Arm-twisting government-controlled State Bank of India to inject capital into failing Yes Bank Ltd was the only option left for New Delhi. But the halfhearted bailout just may turn a bad dream for savers into a nightmare for the financial system.
The biggest error in the plan executed was to trap depositors. It was both unnecessary and dangerous. Telling people they can’t withdraw more than 50,000 rupees ($675) for a month may have prevented a run at Yes. But savers will now lose trust in all but a handful of blue-chip Indian banks. Smaller, privately owned lenders will see a profit-crunching flight of cheap deposits. Those receiving this inflow of funds will wonder how to deploy them.
The restrictions placed on Yes also disrupted the digital payments network. Walmart-owned PhonePe, which relied on Yes to move customers’ money across bank accounts, was among services that experienced outages.
The same authorities who tirelessly extol the virtues of going cashless failed to see that Yes Bank was a major intermediary at the back end. If only the regulators had called up PhonePe as well as various ticketing, food delivery and other services that used Yes as their banking technology partner — not to share inside information but merely to ask their risk folks to start reading newspapers.
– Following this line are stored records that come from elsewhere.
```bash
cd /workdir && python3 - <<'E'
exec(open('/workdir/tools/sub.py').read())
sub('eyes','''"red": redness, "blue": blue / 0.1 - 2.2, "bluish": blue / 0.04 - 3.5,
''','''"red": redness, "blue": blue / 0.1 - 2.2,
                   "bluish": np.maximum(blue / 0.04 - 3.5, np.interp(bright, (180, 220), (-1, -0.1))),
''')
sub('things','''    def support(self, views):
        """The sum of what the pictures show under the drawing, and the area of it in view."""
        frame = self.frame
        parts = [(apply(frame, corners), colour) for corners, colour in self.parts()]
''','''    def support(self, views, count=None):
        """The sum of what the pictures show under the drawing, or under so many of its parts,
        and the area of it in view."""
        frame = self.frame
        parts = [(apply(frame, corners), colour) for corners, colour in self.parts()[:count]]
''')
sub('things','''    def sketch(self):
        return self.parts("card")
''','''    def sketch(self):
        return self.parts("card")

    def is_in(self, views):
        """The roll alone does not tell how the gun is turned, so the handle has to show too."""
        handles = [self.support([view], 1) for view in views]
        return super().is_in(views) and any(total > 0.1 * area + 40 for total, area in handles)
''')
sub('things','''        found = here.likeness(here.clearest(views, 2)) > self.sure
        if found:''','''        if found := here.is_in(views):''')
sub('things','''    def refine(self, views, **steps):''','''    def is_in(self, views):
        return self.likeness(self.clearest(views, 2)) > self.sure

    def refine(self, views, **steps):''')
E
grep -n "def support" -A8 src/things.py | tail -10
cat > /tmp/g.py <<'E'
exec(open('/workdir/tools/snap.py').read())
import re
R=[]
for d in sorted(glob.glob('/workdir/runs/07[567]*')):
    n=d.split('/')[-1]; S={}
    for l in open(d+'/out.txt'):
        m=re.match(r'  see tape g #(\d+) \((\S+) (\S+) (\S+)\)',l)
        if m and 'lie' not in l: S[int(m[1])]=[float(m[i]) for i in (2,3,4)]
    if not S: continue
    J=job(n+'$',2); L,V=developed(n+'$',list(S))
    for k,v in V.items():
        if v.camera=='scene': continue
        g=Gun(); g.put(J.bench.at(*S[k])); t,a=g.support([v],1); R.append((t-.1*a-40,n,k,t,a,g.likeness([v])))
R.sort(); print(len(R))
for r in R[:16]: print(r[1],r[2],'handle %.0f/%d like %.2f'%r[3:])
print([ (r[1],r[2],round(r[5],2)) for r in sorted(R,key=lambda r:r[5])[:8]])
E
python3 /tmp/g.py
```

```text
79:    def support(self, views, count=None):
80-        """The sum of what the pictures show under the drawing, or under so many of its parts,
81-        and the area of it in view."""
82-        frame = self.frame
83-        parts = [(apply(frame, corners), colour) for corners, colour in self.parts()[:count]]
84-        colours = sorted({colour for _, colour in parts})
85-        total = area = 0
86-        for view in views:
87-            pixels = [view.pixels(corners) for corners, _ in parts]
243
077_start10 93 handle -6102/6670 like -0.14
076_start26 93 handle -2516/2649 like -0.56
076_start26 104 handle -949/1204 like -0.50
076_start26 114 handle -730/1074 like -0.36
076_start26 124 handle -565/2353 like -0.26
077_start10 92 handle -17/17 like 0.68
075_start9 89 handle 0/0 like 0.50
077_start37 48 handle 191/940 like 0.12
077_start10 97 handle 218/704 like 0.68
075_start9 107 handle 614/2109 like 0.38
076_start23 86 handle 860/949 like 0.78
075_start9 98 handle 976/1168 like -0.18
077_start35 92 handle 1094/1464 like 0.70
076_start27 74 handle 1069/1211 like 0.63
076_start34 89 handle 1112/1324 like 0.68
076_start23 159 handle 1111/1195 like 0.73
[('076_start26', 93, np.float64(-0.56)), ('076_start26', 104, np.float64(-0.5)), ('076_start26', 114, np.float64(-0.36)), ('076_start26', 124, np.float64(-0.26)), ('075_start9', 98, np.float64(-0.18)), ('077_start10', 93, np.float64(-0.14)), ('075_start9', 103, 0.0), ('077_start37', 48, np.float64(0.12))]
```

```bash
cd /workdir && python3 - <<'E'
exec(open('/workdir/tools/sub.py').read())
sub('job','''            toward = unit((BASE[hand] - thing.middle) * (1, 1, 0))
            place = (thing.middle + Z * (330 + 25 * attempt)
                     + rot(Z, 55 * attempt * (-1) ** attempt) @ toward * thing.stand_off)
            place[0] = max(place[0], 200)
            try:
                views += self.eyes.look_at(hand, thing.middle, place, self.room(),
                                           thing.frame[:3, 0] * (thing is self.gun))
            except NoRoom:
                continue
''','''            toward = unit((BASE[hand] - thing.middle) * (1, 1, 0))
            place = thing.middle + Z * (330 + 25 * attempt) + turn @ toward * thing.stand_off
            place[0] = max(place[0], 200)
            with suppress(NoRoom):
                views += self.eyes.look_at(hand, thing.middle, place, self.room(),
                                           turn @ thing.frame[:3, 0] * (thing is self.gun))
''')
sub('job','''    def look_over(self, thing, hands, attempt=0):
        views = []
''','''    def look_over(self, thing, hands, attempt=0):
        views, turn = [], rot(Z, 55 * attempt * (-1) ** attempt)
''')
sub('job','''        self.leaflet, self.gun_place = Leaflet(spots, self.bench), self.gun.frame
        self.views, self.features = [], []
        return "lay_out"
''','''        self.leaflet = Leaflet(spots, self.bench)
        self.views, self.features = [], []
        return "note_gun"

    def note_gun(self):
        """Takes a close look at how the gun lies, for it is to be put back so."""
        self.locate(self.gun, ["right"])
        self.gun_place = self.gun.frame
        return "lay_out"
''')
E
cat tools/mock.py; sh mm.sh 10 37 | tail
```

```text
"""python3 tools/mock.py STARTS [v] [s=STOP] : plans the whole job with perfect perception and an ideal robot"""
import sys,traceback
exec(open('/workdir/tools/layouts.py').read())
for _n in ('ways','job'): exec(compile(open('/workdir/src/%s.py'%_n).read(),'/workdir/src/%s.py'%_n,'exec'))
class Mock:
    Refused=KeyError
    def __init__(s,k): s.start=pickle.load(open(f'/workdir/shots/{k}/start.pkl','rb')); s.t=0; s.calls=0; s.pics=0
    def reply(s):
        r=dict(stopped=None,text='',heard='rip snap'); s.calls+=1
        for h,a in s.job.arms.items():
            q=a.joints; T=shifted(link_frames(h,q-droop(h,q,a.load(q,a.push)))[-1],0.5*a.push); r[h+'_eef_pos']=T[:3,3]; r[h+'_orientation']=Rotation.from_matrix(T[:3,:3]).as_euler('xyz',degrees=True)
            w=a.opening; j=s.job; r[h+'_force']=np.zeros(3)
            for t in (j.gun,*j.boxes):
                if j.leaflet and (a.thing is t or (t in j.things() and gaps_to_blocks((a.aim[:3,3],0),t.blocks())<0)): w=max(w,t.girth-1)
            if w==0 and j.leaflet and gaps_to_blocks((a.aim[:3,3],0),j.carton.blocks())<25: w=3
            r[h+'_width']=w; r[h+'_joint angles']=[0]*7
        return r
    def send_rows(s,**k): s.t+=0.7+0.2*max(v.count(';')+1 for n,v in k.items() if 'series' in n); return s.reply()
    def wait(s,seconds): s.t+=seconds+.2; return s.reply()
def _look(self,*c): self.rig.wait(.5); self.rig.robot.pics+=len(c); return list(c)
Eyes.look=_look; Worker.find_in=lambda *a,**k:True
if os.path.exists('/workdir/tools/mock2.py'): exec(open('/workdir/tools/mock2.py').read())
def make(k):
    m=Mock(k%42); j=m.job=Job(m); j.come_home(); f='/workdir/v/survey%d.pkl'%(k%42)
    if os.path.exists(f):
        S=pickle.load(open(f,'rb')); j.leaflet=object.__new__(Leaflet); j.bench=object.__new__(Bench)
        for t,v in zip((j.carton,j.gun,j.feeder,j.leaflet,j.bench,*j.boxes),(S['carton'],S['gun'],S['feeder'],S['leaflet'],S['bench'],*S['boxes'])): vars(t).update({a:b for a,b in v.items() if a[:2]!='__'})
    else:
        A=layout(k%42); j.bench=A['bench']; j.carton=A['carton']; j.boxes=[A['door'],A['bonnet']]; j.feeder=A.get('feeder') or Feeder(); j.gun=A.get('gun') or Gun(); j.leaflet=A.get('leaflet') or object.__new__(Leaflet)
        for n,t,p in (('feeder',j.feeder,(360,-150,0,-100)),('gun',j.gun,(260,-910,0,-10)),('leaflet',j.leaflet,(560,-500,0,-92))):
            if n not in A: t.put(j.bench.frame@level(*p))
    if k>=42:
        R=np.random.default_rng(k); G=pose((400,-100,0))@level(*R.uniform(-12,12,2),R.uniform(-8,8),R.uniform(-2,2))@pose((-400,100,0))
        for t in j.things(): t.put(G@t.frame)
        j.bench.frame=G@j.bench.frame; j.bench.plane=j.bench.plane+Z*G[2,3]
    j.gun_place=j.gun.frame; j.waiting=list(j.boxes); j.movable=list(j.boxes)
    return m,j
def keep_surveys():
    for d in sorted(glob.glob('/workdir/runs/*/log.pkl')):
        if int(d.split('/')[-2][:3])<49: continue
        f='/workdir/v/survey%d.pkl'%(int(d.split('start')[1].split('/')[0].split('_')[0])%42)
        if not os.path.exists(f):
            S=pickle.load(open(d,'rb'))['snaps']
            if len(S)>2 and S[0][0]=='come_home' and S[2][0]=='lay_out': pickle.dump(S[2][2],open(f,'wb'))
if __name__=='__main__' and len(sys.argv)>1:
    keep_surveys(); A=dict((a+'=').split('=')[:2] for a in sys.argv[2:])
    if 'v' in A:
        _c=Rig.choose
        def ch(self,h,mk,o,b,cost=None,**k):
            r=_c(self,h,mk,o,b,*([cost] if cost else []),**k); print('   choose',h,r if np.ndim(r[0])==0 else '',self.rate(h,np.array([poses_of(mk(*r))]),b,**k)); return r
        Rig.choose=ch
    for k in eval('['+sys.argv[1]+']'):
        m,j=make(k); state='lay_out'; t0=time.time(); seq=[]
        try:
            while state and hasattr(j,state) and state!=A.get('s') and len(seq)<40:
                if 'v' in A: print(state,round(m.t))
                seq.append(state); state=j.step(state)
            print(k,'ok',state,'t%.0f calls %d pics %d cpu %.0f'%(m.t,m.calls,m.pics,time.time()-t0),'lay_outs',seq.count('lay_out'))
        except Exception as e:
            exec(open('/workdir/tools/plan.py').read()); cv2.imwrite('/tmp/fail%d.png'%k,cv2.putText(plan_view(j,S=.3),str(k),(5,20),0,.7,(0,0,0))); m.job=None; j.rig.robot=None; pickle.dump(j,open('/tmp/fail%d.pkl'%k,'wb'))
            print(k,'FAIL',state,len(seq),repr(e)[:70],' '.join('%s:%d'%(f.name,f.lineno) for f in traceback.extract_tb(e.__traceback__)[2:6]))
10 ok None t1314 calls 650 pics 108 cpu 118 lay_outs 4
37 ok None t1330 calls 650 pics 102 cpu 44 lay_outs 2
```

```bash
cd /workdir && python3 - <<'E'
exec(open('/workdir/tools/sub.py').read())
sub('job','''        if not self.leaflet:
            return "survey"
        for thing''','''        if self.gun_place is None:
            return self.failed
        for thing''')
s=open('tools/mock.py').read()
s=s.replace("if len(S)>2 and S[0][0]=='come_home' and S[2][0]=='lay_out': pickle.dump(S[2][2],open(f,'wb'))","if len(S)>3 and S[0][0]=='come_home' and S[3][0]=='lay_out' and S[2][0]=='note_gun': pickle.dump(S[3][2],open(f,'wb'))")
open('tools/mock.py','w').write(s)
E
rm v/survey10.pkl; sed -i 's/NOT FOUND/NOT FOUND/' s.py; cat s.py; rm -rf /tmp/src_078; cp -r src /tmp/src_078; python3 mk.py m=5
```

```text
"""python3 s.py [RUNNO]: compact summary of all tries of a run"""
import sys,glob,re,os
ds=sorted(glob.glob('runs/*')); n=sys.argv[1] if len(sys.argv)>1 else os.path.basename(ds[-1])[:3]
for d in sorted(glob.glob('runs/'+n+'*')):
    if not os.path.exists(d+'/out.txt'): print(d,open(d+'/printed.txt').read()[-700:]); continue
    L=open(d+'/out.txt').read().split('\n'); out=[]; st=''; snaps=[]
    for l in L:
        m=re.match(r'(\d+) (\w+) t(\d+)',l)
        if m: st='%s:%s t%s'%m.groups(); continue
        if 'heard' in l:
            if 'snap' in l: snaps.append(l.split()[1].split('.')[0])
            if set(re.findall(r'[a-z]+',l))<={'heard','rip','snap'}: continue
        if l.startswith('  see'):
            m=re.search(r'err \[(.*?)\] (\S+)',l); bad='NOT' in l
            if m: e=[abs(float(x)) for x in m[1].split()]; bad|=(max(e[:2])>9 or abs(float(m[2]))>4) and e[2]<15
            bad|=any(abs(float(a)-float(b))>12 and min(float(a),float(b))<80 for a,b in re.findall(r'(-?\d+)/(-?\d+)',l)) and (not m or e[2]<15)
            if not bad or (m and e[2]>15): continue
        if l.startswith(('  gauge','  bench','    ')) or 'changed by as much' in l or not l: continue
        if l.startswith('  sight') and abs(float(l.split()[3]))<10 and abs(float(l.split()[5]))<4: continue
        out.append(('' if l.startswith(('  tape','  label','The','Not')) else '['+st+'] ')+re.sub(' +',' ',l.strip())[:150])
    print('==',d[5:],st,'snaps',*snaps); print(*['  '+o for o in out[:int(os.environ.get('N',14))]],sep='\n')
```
When the central bank announced the contours of the rescue, a third issue sprang up. Yes Bank’s additional Tier 1 bonds are to be made worthless as part of the rescue. Some holders are pensioners who were missold these perpetual notes. SBI could have done its government masters a favour and accommodated these investors by issuing them new shares.
To be the only ones to take the fall when depositors and senior bondholders are being made whole and existing equity isn’t fully written off may be contractually valid in this instance. But enforcing this punishment will mean future investors in Indian perpetual bonds will charge much more.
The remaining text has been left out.